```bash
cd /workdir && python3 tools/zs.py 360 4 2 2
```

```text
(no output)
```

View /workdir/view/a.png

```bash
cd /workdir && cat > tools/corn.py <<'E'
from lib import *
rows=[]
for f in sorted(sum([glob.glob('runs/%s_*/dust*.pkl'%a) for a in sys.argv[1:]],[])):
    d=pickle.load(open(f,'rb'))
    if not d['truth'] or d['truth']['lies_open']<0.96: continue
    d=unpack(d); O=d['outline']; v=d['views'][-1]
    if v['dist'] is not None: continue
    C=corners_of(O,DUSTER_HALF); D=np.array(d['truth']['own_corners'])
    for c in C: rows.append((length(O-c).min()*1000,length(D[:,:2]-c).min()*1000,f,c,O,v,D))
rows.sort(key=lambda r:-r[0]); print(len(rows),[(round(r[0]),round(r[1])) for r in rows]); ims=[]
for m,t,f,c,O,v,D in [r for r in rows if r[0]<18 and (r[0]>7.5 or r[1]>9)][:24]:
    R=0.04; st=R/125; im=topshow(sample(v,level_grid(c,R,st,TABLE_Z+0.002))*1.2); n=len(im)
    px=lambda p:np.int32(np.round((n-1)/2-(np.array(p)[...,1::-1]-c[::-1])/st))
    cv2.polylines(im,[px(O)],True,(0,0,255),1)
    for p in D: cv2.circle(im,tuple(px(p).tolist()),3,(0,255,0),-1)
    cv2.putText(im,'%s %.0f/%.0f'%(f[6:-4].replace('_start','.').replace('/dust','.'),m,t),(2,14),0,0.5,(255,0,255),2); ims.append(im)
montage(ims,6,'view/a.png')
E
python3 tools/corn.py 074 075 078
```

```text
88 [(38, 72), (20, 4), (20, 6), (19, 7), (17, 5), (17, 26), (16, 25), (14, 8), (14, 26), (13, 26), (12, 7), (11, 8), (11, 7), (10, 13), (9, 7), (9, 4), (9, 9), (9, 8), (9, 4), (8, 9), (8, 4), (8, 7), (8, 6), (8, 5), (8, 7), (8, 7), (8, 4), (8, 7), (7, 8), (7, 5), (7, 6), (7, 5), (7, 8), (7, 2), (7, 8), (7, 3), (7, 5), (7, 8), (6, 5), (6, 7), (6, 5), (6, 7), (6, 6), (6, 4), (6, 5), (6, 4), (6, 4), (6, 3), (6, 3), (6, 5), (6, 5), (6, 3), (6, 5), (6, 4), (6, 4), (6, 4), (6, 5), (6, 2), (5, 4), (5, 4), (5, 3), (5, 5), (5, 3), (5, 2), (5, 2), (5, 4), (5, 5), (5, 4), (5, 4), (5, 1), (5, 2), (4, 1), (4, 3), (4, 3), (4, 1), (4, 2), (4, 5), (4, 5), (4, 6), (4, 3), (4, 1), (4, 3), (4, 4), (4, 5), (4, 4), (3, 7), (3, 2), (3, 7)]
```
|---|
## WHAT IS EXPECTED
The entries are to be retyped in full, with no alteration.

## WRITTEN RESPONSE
```bash
cd /workdir && python3 tools/zs.py 360 4 2 2
```

```text
(no output)
```

View /workdir/view/a.png

```bash
cd /workdir && cat > tools/corn.py <<'E'
from lib import *
rows=[]
for f in sorted(sum([glob.glob('runs/%s_*/dust*.pkl'%a) for a in sys.argv[1:]],[])):
    d=pickle.load(open(f,'rb'))
    if not d['truth'] or d['truth']['lies_open']<0.96: continue
    d=unpack(d); O=d['outline']; v=d['views'][-1]
    if v['dist'] is not None: continue
    C=corners_of(O,DUSTER_HALF); D=np.array(d['truth']['own_corners'])
    for c in C: rows.append((length(O-c).min()*1000,length(D[:,:2]-c).min()*1000,f,c,O,v,D))
rows.sort(key=lambda r:-r[0]); print(len(rows),[(round(r[0]),round(r[1])) for r in rows]); ims=[]
for m,t,f,c,O,v,D in [r for r in rows if r[0]<18 and (r[0]>7.5 or r[1]>9)][:24]:
    R=0.04; st=R/125; im=topshow(sample(v,level_grid(c,R,st,TABLE_Z+0.002))*1.2); n=len(im)
    px=lambda p:np.int32(np.round((n-1)/2-(np.array(p)[...,1::-1]-c[::-1])/st))
    cv2.polylines(im,[px(O)],True,(0,0,255),1)
    for p in D: cv2.circle(im,tuple(px(p).tolist()),3,(0,255,0),-1)
    cv2.putText(im,'%s %.0f/%.0f'%(f[6:-4].replace('_start','.').replace('/dust','.'),m,t),(2,14),0,0.5,(255,0,255),2); ims.append(im)
montage(ims,6,'view/a.png')
E
python3 tools/corn.py 074 075 078
```

```text
88 [(38, 72), (20, 4), (20, 6), (19, 7), (17, 5), (17, 26), (16, 25), (14, 8), (14, 26), (13, 26), (12, 7), (11, 8), (11, 7), (10, 13), (9, 7), (9, 4), (9, 9), (9, 8), (9, 4), (8, 9), (8, 4), (8, 7), (8, 6), (8, 5), (8, 7), (8, 7), (8, 4), (8, 7), (7, 8), (7, 5), (7, 6), (7, 5), (7, 8), (7, 2), (7, 8), (7, 3), (7, 5), (7, 8), (6, 5), (6, 7), (6, 5), (6, 7), (6, 6), (6, 4), (6, 5), (6, 4), (6, 4), (6, 3), (6, 3), (6, 5), (6, 5), (6, 3), (6, 5), (6, 4), (6, 4), (6, 4), (6, 5), (6, 2), (5, 4), (5, 4), (5, 3), (5, 5), (5, 3), (5, 2), (5, 2), (5, 4), (5, 5), (5, 4), (5, 4), (5, 1), (5, 2), (4, 1), (4, 3), (4, 3), (4, 1), (4, 2), (4, 5), (4, 5), (4, 6), (4, 3), (4, 1), (4, 3), (4, 4), (4, 5), (4, 4), (3, 7), (3, 2), (3, 7)]
```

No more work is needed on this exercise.